季月染站着不动,木讷的神情划过一丝无所察觉的羞涩,说:“医生,还有没有其他可以换洗的衣服,我……什么都没有带来。”
厉诚濡的心一阵阵的抽疼,他理了理自身的衣服,在旁边的床头柜里拿出干净的布巾几步走上前去,“我早已经帮你定做好衣服了,不消片刻就会送来。”
季月染受宠若惊,猛然望向他,“可我没有多少钱了,加上医药费什么的……”
后面的话越来越小声,和蚊子嗡嗡一样,怎么听都不大清楚。
不过前面的话就听明白了,厉诚濡轻叹一口气,帮她擦拭脸上的油漆,一块白布很快就被染红了,他说:“我先帮你垫着,以后你有钱了,可以一点一点的还。”

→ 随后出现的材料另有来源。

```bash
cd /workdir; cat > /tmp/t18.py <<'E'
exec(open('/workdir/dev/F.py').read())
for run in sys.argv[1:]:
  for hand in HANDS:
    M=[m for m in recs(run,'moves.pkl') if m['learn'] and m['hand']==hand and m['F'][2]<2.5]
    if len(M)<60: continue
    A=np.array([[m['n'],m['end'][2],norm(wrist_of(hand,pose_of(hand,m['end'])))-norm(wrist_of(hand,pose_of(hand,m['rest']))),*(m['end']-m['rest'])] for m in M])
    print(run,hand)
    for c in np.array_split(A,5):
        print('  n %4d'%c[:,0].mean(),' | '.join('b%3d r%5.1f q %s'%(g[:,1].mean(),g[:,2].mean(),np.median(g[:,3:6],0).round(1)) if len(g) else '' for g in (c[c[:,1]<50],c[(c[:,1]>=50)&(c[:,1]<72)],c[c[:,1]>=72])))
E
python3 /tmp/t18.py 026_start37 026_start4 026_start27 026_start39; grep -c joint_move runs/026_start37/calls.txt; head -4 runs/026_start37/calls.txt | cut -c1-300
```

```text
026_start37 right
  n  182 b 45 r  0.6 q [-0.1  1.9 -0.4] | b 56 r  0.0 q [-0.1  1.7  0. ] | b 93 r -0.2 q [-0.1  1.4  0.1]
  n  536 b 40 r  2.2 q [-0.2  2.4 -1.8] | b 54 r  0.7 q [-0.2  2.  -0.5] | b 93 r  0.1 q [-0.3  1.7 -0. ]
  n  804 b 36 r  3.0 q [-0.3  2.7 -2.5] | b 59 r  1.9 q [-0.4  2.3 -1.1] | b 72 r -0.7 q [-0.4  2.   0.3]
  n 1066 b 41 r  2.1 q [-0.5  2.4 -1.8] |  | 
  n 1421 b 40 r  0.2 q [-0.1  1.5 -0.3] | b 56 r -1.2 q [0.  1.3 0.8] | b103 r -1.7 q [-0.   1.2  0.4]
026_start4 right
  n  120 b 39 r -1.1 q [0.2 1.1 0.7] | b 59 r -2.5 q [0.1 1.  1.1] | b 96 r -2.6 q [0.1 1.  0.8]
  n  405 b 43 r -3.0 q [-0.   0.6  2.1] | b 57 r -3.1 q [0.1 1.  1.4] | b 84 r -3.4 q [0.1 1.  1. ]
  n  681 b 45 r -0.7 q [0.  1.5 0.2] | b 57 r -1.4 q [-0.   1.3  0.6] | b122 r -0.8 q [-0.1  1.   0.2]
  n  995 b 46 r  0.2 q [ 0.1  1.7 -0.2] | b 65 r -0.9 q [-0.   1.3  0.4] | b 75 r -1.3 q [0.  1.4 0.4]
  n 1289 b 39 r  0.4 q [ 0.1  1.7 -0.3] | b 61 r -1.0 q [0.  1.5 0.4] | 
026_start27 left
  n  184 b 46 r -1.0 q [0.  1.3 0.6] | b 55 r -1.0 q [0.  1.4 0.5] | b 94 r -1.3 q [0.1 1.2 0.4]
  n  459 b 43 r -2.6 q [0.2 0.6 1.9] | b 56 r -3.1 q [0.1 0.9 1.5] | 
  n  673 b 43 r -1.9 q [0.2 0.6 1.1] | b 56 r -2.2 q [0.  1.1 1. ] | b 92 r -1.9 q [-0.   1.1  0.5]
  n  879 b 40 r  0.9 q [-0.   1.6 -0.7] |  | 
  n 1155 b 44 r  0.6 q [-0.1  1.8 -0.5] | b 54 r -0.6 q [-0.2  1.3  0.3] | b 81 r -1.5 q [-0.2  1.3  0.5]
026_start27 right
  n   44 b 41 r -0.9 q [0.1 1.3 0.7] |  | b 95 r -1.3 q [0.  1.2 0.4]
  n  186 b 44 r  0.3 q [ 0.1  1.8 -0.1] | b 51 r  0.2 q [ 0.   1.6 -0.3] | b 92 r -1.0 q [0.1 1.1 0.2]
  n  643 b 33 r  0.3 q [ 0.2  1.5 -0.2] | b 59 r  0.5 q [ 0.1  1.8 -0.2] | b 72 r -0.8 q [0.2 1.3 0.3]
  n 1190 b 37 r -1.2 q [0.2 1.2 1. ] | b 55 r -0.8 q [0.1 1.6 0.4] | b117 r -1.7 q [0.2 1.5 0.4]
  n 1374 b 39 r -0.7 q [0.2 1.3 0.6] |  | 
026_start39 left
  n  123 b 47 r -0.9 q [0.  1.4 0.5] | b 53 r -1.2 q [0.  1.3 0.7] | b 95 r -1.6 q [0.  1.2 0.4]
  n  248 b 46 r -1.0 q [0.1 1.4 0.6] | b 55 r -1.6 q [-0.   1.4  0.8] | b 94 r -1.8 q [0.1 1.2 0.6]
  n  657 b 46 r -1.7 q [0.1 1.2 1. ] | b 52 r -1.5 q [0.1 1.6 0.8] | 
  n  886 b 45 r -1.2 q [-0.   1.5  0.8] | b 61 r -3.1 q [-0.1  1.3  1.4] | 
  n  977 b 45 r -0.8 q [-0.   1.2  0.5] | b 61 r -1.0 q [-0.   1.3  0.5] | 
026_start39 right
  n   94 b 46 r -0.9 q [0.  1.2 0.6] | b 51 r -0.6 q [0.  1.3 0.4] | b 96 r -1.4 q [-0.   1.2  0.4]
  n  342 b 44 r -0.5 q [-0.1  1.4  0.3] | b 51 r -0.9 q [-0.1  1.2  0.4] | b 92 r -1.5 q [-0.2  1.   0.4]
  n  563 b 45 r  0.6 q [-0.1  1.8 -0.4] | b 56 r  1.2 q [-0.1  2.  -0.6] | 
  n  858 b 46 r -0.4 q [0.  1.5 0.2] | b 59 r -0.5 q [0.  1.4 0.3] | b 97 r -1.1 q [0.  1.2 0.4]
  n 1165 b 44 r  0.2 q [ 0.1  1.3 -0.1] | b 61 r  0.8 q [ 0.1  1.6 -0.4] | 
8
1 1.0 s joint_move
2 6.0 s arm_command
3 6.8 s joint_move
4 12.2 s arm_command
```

季月染垂眸,对着他说了声“谢谢,”只是她的话,她的神情面目以及厉诚濡的举动,无一不像一根刺一样狠狠地刺进余深的胸膛,
“我还没死呢,你就迫不及待找好下家?”余深本身就有火气缠身,季月染和厉诚濡的忽视,更让他气急攻心,说出的话口无遮拦,“果然是狗改不了吃屎,还以为你经历了那么多事会安分守己一些,没想人和以前一样贱到遇上男人就往他怀里扑。”
季月染没有说话,可眼里的悲伤泛滥,直至将她淹没。
厉诚濡本就对余深火冒三丈,再听他那些烂话,简直要气到吐血,“最不安分守己的人不是季季月染,至少她曾经是专注的去爱过一个人。不像某些女人,不知在哪搞大了肚子总赖着别人的丈夫不走,那种女人的行为啊,就是不检点死不要脸。”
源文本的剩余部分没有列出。